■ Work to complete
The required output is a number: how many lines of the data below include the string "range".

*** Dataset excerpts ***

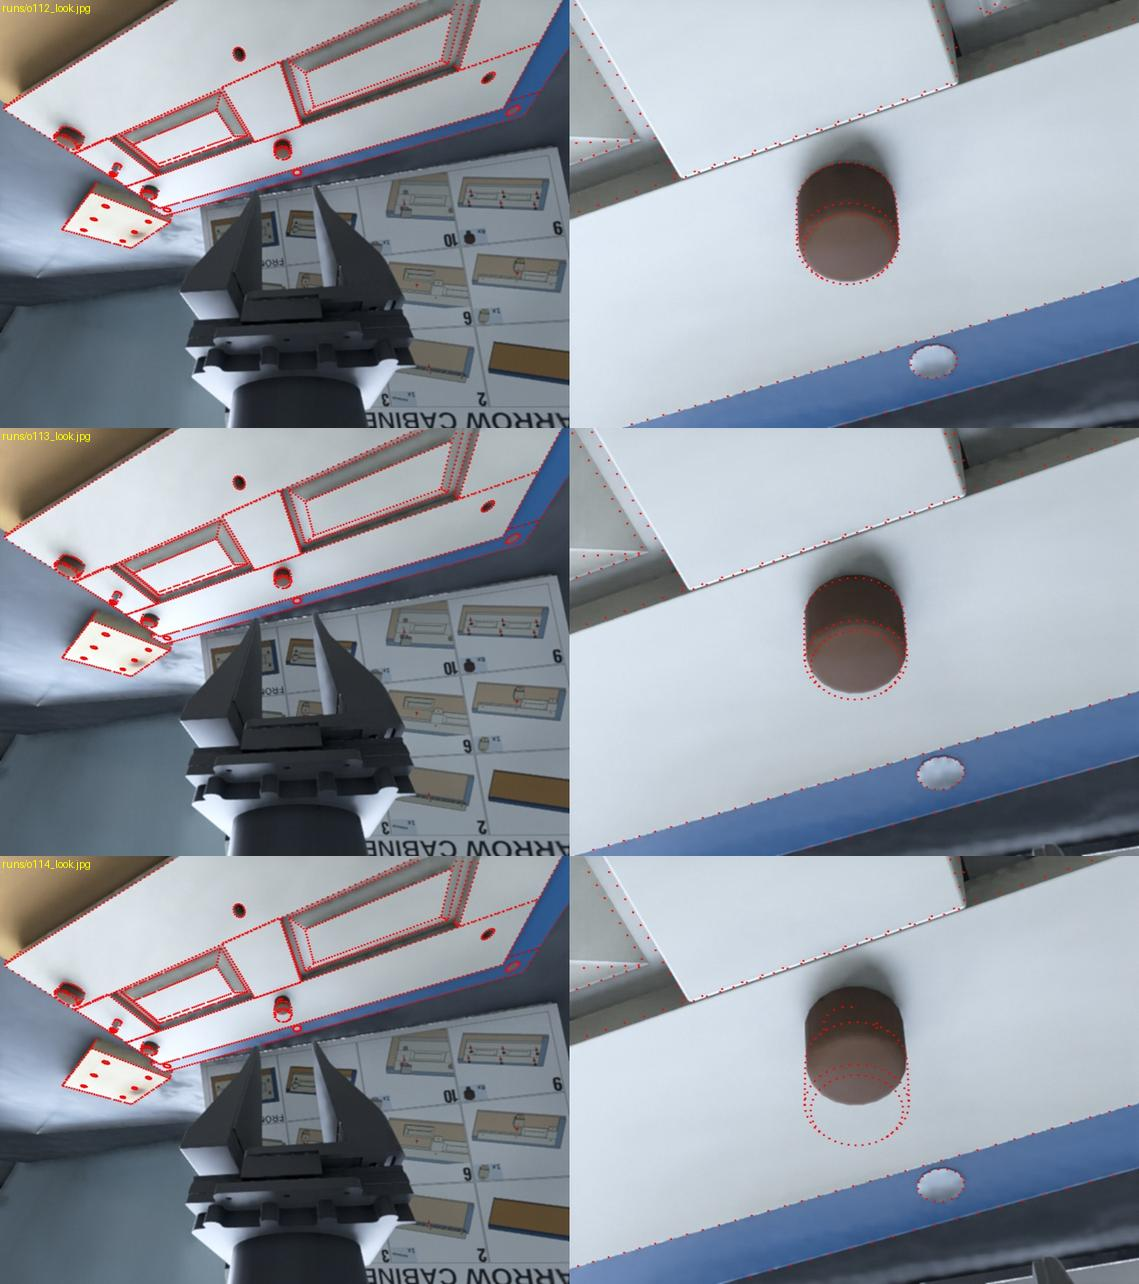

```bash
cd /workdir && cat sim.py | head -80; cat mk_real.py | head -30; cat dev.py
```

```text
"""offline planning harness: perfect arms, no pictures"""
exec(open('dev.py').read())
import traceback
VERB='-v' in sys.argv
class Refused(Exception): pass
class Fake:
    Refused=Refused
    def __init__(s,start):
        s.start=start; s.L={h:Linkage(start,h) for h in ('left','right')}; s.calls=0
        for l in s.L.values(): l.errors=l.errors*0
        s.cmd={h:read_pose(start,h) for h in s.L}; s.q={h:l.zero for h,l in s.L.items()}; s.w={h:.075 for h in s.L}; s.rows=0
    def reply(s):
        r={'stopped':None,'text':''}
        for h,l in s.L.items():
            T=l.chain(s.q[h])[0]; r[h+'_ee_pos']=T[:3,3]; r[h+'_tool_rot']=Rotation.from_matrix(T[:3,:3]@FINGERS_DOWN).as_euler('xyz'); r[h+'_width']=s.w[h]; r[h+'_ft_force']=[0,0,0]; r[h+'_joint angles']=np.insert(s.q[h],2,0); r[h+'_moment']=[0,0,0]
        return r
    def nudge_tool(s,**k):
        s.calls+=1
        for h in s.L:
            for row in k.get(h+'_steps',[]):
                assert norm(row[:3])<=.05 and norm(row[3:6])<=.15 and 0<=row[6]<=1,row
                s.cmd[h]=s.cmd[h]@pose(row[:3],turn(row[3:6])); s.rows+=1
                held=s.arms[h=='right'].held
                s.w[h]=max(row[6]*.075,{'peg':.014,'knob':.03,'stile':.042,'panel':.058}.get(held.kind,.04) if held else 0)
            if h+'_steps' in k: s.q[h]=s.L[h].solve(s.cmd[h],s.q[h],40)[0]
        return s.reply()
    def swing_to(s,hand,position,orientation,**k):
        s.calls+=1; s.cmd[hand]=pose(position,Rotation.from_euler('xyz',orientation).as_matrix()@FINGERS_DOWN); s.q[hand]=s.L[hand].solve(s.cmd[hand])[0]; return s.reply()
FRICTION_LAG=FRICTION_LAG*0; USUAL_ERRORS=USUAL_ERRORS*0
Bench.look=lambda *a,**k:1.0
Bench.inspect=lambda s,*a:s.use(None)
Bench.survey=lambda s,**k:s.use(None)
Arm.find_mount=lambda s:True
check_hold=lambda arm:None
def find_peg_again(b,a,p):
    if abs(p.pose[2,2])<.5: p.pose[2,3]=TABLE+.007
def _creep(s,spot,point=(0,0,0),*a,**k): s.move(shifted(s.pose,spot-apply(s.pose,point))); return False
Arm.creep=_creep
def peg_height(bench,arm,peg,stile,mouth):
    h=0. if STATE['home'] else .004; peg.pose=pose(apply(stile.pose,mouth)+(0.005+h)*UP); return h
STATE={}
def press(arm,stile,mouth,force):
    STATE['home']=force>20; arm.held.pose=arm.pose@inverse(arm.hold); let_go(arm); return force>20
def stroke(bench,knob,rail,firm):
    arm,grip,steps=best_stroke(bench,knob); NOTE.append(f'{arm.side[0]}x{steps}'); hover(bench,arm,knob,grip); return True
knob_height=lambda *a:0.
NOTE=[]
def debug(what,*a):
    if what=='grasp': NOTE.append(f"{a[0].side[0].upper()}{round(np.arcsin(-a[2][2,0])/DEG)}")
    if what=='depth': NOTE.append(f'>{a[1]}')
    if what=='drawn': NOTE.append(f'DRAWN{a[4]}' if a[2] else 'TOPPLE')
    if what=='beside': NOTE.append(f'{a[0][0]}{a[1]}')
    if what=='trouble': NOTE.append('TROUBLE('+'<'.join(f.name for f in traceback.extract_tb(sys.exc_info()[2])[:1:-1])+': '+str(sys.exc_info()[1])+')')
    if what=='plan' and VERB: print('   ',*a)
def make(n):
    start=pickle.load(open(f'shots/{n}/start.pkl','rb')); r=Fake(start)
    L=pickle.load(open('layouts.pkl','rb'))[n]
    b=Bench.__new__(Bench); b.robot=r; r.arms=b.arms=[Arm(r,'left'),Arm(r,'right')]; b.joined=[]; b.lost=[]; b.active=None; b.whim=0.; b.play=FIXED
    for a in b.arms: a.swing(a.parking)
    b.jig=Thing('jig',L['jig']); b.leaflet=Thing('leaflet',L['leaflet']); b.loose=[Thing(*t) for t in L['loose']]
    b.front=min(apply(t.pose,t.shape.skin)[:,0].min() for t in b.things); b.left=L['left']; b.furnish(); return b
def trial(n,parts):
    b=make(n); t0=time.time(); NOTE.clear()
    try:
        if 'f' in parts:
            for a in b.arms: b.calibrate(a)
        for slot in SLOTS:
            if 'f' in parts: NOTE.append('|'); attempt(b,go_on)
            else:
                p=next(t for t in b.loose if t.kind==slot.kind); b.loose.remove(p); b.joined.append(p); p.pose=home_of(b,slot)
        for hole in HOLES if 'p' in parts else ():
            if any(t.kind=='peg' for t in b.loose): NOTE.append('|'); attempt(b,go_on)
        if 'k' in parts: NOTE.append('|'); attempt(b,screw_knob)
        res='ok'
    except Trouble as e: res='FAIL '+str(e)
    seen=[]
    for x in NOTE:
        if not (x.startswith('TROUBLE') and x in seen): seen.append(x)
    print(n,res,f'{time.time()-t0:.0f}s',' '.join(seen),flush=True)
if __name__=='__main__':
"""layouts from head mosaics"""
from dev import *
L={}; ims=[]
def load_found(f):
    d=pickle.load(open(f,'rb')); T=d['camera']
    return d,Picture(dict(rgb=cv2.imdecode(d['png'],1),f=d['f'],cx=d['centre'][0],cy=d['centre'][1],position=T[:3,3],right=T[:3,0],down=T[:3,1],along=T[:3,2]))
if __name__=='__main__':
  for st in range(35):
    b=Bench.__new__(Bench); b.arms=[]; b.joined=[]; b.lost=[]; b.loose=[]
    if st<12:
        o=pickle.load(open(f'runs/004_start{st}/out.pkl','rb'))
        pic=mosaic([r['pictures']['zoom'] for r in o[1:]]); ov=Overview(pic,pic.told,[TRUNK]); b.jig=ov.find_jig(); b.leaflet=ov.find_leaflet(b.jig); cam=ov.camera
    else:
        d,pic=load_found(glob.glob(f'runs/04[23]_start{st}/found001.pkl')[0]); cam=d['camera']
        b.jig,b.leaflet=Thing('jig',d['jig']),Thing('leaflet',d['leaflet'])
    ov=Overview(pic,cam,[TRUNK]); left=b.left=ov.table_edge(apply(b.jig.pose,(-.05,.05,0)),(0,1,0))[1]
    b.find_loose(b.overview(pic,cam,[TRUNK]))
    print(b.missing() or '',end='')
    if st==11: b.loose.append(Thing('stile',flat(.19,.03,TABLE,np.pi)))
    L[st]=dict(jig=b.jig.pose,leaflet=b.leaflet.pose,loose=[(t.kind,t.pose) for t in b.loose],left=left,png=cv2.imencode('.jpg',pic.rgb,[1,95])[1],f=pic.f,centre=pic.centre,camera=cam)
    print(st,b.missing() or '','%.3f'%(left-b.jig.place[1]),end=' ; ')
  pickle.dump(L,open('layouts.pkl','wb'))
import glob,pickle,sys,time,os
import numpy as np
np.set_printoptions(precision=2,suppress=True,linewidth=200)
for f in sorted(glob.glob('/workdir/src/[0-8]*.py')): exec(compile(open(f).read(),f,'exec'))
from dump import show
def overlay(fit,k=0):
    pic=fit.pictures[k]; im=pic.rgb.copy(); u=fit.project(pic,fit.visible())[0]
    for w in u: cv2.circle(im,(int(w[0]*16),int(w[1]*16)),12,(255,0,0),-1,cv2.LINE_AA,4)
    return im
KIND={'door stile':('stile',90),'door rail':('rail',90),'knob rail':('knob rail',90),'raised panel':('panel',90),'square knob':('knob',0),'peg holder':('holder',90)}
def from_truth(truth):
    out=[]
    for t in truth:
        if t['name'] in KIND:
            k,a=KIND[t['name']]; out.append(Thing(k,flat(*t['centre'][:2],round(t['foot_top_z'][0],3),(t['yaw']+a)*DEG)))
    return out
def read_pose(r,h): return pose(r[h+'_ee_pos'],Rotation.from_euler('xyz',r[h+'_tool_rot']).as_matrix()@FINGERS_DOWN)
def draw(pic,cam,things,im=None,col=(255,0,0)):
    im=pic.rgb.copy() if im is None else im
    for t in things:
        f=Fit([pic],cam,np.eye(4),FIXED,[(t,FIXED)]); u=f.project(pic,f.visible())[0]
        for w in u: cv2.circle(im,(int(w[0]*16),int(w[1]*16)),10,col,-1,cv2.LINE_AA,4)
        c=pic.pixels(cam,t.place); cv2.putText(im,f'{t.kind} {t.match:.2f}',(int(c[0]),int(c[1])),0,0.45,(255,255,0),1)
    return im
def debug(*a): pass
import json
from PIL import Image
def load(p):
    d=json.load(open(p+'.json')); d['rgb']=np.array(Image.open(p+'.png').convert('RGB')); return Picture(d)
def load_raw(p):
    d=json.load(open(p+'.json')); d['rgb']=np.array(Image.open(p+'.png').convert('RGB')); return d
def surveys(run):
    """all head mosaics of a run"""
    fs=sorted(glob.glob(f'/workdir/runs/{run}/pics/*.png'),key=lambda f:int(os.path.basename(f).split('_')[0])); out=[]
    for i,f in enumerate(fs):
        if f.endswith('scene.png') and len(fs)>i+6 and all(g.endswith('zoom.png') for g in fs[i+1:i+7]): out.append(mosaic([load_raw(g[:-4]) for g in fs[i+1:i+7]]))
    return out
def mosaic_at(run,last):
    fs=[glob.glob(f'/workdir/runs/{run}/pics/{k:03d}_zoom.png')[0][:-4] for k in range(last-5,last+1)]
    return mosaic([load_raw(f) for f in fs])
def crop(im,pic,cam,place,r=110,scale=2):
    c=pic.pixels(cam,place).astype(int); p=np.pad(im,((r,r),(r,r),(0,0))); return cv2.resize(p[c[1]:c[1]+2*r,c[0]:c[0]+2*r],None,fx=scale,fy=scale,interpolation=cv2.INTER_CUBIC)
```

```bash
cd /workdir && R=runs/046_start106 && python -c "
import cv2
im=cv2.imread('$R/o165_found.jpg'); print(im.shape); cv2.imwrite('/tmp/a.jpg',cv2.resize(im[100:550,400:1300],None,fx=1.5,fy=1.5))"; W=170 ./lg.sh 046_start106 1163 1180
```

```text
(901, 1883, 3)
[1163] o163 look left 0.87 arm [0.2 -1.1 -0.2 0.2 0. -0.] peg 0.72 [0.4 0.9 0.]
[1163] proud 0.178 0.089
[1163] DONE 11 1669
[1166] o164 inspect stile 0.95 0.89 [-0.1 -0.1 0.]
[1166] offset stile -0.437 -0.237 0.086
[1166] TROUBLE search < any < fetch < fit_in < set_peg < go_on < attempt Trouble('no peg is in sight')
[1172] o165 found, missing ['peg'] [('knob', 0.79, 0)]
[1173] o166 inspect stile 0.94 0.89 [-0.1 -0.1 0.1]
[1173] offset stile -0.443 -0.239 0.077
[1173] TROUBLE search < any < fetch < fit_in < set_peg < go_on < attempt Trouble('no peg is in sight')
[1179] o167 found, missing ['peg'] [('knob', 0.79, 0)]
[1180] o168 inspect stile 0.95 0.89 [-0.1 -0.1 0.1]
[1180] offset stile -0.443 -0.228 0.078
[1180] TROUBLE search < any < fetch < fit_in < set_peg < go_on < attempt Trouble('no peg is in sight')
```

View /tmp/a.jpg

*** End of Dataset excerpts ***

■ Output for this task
2